Her filming efforts this year were originally supposed to be toward a European guys snowboard movie, which she had been really excited about. But winter never came to Europe and after getting skunked time after time, she booked a trip to Canada to travel BC’s Interior with a crew that included a fellow French-speaking counterpart, Marie France Roy. It was the “trip of the year” she says, which is good, because superlatives are a key part of a successful Anne-Flore riding experience.

“I like to have fun and that’s when I ride the best and progress the most,” she says. “Fun is when I go filming in the backcountry with girls like Marie France Roy. It doesn’t feel like work and it’s productive. I love riding with MFR cause we have so much fun on the mountain together. We push and support each other and we laugh a lot!”

It’s good, then, that Anne-Flore considers going big as a pretty fun activity in itself. Riding in groups is important to her and riding with people who will push her to try things even more so.
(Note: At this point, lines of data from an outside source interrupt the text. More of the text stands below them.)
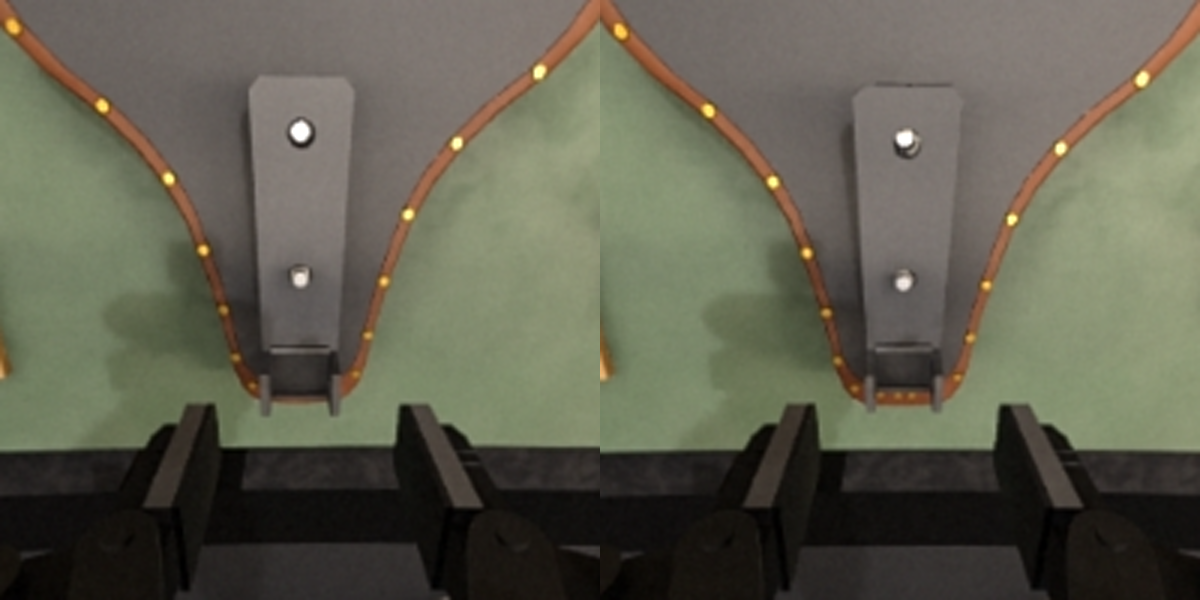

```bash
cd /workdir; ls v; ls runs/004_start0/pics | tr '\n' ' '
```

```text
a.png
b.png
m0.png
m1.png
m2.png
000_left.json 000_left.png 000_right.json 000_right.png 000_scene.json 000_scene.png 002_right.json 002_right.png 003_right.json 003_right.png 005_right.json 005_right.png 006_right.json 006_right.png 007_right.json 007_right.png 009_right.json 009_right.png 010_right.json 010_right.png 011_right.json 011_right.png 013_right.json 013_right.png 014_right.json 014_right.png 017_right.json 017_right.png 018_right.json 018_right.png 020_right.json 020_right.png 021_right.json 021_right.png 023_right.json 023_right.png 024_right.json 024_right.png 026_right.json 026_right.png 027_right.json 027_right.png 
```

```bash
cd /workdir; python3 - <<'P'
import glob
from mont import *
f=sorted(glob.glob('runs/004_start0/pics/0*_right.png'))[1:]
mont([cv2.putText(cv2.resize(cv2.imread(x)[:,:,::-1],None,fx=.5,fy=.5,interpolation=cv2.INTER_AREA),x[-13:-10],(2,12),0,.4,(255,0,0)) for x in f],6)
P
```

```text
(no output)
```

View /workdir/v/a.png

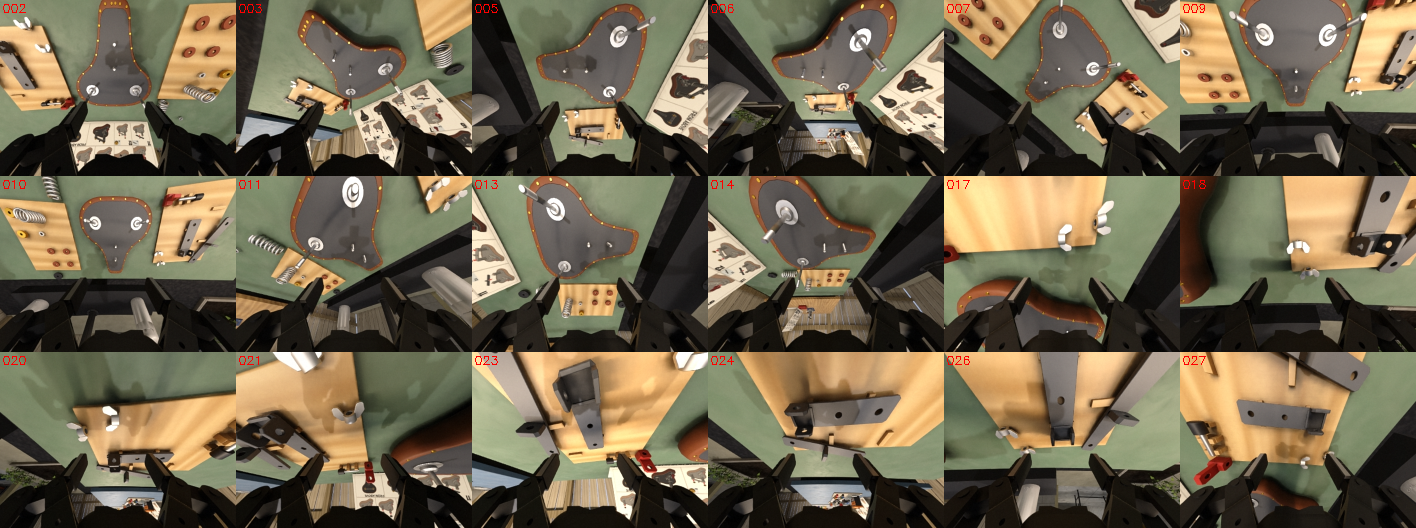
She doesn’t like standing alone at the top of a gnarly drop-in to a giant backcountry jump, freaking herself out and waiting to nudge her snowboard forward into the zone. She’d much rather be with a group, studying the way they ride the jump and emulating the speed at which they hit it.

It’s always scary hitting those kind of jumps, she says, but she lives for the adrenaline rush that it brings.

“I like speed and I like the feeling when you take a big jump – I like the feeling of flying! I really do. [When you’re standing at the top] your heart is beating like crazy, but as soon as you are in your line, the fear goes away. You are still super excited and focused but you know what you are doing. Then, when you get to the bottom, you are just so happy – the only thing you want to do is go back up and do it again!”

Like Kelly Clark, Marxer has learned the hard way that off-season fitness is a key part of having successful future seasons. A summer of travelling around last year left her vulnerable to a knee injury this season and it was decidedly not fun.

So how would she do things differently this summer? The Anne-Flore way, of course. “I’ll be surfing everyday – my bed is less than 50 meters from the beach,” she explains happily. “I’ll bike in the mountains and dance a lot! I’ll be taking rock n’ roll and salsa dance classes! I’ll party too and dance all night! I don’t drink, so when I go out I get the fun part of the night only!”

The Right Stuff
It’s easy to forget how much goes into a single spread in a magazine or even the smallest part in a movie. How often have you pictured yourself in their position, sluicing through Alaskan pow without a care in the world?
Although it sometimes may look easy – even though days or even years may have gone into getting a single shot –there’s no magic formula for becoming a successful pro rider. Good old-fashioned talent, hard work and complete dedication is the closest you can get to a recipe for pro snowboarding success.
The one thing that seems to be easiest – having fun – is the one thing most of our riders mark as critical to their success. Like any other job in the world, you have to love what you do. Ironically, Annie says, it’s her love of snowboarding that ends up putting the most pressure on her game.
“The whole time I was in Alaska, I was like ‘I can’t believe this is where I’m at today. This is kind of a joke: this is where snowboarding has taken me?’ You have to realize that this is what makes you love it. It’s hard to mix that with the pressure of what you have to do with getting a film part and getting the shots. It’s kind of a fear of losing it – that’s what the pressure is.”

-end-

*Story as submitted to magazine/unedited.